These banana muffins are perfect for school lunches or even work lunches!
It’s back to school season, and the binders and #2 pencils are everywhere.
Going back to school is becoming somewhat of a national holiday in this country. Similar to Christmas in that the kids get new stuff and us parents are left wondering what happened to our paychecks. Back to school ain’t cheap!
And then there’s the lunch dilemma….
Who knew packing a little lunch could be so stressful??!! But inevitably, it gets to the point where you just don’t know what to pack anymore. The kids are bored with the “same ol’, same ol'” and frankly, so are we. But it doesn’t have to be that way.
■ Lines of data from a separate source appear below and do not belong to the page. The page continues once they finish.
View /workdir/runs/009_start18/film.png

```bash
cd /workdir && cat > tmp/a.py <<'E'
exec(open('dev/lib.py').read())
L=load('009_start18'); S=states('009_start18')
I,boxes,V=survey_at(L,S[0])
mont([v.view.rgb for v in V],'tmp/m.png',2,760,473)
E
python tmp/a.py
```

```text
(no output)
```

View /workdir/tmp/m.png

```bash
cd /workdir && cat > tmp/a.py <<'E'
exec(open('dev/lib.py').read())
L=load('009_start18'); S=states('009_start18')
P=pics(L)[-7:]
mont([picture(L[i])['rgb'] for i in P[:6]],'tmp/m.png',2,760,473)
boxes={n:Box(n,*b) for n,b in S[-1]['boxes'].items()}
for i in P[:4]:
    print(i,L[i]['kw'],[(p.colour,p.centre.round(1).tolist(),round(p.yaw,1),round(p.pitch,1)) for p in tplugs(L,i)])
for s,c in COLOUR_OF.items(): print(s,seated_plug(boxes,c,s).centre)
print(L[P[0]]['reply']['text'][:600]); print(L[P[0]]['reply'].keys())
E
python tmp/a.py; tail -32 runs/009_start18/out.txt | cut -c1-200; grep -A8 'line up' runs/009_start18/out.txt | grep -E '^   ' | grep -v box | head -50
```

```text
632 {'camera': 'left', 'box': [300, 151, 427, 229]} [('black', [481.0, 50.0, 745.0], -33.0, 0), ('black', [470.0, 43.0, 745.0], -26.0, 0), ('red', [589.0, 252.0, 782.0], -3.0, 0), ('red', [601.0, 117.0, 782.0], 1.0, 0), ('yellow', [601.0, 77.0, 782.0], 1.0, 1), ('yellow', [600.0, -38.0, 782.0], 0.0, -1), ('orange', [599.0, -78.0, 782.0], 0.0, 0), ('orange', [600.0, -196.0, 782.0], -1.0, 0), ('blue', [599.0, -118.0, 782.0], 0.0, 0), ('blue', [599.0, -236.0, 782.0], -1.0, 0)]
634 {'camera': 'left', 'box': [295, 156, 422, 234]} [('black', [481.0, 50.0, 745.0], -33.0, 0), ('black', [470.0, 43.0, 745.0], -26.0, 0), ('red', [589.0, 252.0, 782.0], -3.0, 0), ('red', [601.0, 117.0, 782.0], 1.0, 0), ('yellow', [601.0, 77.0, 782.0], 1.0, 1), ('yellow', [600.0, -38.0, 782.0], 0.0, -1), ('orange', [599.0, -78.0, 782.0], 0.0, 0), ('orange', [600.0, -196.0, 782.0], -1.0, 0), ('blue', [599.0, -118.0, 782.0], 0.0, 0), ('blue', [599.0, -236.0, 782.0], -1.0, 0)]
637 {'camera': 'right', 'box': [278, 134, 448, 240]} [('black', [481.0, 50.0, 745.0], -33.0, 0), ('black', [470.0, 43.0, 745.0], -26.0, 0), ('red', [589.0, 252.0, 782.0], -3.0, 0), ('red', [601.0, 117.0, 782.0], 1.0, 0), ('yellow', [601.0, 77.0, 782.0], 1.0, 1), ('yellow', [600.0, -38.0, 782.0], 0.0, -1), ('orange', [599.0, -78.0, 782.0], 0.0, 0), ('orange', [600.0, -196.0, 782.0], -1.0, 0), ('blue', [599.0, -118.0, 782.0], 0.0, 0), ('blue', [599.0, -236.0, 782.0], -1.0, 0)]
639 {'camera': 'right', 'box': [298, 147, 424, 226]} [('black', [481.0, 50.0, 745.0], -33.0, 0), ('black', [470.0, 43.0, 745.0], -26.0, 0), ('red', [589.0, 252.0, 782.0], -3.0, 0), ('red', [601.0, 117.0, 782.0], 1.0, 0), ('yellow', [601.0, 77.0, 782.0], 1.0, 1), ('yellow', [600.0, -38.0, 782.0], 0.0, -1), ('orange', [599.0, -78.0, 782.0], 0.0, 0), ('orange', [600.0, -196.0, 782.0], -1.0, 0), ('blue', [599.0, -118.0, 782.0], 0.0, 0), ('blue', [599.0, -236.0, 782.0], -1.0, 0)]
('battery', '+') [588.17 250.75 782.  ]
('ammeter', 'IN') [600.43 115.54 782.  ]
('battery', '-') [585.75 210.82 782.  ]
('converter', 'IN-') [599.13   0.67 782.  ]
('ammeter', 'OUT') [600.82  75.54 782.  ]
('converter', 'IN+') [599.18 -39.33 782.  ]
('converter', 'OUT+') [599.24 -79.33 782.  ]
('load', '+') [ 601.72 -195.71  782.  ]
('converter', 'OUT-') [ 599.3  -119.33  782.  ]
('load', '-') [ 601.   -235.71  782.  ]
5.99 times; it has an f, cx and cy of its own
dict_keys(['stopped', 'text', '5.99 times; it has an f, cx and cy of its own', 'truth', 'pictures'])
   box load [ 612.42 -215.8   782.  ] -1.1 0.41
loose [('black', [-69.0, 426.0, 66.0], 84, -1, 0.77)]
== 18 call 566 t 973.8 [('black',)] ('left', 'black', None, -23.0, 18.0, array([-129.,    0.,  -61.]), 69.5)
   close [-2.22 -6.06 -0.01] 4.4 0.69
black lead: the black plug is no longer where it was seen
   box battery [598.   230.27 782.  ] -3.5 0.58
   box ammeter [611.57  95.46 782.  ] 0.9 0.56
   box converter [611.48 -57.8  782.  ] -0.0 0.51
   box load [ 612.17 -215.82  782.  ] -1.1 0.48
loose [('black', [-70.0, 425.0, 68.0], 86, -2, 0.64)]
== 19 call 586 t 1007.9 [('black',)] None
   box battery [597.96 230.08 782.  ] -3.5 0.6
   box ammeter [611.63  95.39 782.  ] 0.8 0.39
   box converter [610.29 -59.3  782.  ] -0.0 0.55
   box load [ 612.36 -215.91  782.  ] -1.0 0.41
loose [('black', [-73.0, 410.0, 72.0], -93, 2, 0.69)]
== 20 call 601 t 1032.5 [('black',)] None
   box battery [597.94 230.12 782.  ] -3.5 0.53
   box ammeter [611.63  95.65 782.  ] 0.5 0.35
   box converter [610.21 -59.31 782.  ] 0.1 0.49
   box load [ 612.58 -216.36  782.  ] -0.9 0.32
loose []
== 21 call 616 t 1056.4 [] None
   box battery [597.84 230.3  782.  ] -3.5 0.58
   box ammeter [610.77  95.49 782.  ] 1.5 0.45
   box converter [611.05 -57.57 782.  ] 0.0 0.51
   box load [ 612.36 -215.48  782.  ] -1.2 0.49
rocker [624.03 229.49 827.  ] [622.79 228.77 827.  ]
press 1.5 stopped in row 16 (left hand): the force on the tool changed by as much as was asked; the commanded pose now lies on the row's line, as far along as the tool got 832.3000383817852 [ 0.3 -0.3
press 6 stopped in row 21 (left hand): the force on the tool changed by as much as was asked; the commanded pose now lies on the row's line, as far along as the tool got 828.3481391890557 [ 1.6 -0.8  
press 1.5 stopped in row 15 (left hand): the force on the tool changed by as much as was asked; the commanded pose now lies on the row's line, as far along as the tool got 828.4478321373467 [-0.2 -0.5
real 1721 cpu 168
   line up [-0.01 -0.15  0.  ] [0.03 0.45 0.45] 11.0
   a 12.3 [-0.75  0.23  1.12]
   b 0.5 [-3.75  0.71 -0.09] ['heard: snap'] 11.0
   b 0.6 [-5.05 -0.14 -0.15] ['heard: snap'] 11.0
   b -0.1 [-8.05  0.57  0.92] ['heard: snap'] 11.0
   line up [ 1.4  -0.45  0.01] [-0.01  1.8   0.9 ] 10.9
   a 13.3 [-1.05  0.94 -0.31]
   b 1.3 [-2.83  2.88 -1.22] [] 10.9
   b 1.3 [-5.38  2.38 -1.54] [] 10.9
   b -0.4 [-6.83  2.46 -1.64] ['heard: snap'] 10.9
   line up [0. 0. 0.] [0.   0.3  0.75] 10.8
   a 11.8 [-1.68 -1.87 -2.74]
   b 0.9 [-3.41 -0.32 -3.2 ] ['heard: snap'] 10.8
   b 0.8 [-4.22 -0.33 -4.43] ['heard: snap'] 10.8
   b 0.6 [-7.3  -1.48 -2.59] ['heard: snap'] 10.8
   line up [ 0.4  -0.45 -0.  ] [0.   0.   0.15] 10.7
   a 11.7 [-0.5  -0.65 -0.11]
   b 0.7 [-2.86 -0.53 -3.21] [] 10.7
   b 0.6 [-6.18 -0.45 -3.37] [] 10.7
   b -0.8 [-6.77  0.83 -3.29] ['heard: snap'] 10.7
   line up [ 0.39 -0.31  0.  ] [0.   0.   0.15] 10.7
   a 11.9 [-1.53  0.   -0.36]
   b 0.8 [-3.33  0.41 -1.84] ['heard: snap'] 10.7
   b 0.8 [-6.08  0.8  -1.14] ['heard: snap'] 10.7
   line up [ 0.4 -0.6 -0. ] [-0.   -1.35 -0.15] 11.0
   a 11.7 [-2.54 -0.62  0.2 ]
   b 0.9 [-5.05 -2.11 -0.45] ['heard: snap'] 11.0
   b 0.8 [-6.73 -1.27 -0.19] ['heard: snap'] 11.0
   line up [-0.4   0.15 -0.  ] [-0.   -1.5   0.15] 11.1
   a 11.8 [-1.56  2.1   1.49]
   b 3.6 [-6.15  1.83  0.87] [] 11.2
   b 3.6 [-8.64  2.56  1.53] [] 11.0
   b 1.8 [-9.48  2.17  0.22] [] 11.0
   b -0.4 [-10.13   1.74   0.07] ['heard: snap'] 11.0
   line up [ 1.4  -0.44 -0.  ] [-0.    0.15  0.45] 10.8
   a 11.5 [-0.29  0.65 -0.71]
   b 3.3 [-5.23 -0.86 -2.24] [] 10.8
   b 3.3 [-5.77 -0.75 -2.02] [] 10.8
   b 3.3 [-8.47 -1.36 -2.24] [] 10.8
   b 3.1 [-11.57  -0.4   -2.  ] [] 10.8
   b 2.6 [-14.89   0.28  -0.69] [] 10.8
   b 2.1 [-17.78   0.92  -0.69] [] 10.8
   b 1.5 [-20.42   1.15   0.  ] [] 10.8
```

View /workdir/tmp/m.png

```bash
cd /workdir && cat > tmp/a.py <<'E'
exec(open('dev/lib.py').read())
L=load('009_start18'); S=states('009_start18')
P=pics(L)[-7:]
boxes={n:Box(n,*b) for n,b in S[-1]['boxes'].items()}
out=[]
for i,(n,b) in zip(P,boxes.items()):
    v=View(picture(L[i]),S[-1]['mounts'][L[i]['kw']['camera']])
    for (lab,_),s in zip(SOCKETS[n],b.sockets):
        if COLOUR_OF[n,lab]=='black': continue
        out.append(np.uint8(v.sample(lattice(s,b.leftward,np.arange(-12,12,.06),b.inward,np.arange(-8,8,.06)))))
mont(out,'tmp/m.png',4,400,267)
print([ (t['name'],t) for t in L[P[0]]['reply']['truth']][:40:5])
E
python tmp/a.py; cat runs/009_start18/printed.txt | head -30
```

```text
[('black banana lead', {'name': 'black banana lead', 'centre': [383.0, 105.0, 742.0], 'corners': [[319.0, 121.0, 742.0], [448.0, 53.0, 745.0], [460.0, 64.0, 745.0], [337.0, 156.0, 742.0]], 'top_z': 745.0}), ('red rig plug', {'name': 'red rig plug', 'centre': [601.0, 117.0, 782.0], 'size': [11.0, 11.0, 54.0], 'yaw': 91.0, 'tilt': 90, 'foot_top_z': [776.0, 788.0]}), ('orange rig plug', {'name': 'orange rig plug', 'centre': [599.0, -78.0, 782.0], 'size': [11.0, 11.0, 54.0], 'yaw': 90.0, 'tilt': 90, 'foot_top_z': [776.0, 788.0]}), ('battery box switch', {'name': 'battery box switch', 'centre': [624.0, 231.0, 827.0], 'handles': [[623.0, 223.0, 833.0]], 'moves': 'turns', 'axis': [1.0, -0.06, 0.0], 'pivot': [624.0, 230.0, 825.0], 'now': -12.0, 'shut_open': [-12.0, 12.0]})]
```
Sometimes, all it takes is a new perspective or a tiny spark of inspiration to get us going again. Sometimes, all it takes is one recipe to get the excitement back into a lunch box.
And while these aren’t something I’d pack for Mini Chef on a daily basis, they sure do kick lunch box boredom to the curb on occasion.
YOU MIGHT ALSO ENJOY THESE CLEAN EATING RECIPES:
BANANA MUFFINS RECIPE:
- Standard muffin pan
- 2 cups whole wheat pastry flour (affiliate link)
- 2 tsp. baking soda
- 1 tsp. ground cinnamon
- 2 large egg whites (or 1 whole egg)
- ½ cup honey
- 2 tbsp. oil (I used safflower)
- ¼ cup milk (any type except coconut milk)
- ¼ cup apple sauce (unsweetened)
- 2 medium ripe bananas (smooshed with a fork)
- 1 cup walnuts (chopped, optional – plus a few for garnish if you wish)
- Preheat oven to 350 degrees F.
- Note: I used a 12 muffin tin. If you don’t have muffin paper, spray the tin with olive oil so the muffins don’t stick.
- Mix all ingredients in a large bowl using an electric mixer. Make sure all ingredients get really well blended together.
- Pour the batter into the muffin tin or muffin papers. Fill only half way.
- Sprinkle nuts of your choice over the top and place in oven (Optional).
- Bake for 20 minutes or until cooked through.